I have to admit that I like doing procedures. That is what I liked about surgery and the ER. Today was great because we were running the neurology pain clinic. We had lots of patients who suffer from chronic pain. Many of the patients we saw were in a lot of pain and others symptoms / pain was questionable. You always have to be alert for drug seeking behavior. The cool part about today is that I was able to do several nerve blocks. I also got to do a few botox injections in the neck and other muscles to ease pain due to spasms.
The coolest case was a 65 year old man who had open heart surgery 18 months ago. Following the surgery he notices that he had intense pain in his chest wall. He had sen multiple doctors regarding the pain. AT first everyone told him that it was pain from having his chest cracked open. However after 6 months the pain persisted and was very intense. He was not able to lie down for more than 10 - 15 minutes before the pain became unbearable and he had to stand up and walk around. He could not remember the last time he had more than 2 hours of sleep in a given night. It seemed like living torture. After multiple visits to multiple doctors someone final thought that the pain must be neurological in nature and they referred him to a neurologist.
He came to us in desperation. You could tell that the pain was real, hew was not malingering. he could barely tolerate any pressure on it even when we distracted him while palpating the chest wall. He winced and actually had what is called the chandelier sign which is when the doctor touches the painful area evoking so much pain the patient reaches for the chandelier. He was dripping in sweat just from us trying to localize the pain. We were able to determine that he most likely had a nerve caught in or under the wiring used to close his sternum following the heart surgery. After open heart surgery actual wires are used to reconnect the sternum. Usually these wires are left in fore life. We had lots of cadavers in anatomy lab that had these wires in their sternum as remnants of their surgery.

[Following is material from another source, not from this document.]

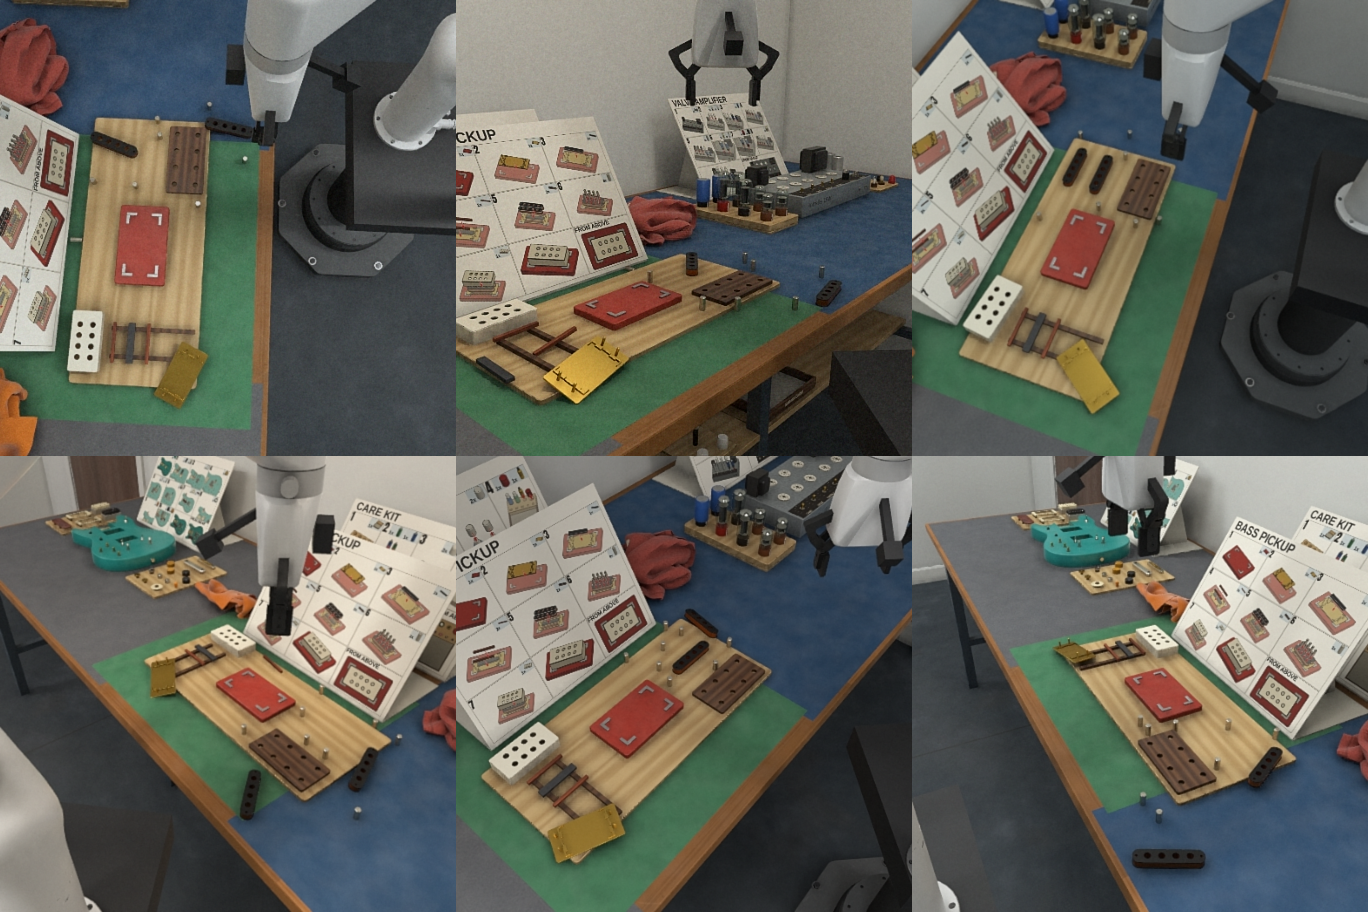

Once we had our diagnosis we used lidocaine derivative with a longer half life to numb the nerves in the area. The idea is, if the numbing medication gets rid of the pain then you can localize the pain to the nerves in that area. If you inject and get no pain relief then the pain could be from a different source. My attending physician allowed me to do the injections under his guidance and supervision. The last thing you want to do is go between 2 ribs and inject the heart. It was such a great feeling to see this great big guy who had been suffering from pain so long he was nearly suicidal, get such relief from these injections that he started to cry tears of joy and say "thank you doctor" over and over again. "I haven't felt this way in 18 months, I forgot what it is like to be pain free!" he blurted out.
Unfortunately the pain relief would only last 6 - 8 hours but we now had a concrete diagnosis and we could try a couple different treatments and ultimately have the wires removed if needed. This case was very rewarding and kept us going most of the day.
I included an x-ray that shows some of the wiring used to close the sternum following surgery. If you look in the middle of the chest in the upper 1/2 and slightly to the left side you will see the wiring holding the sternum together.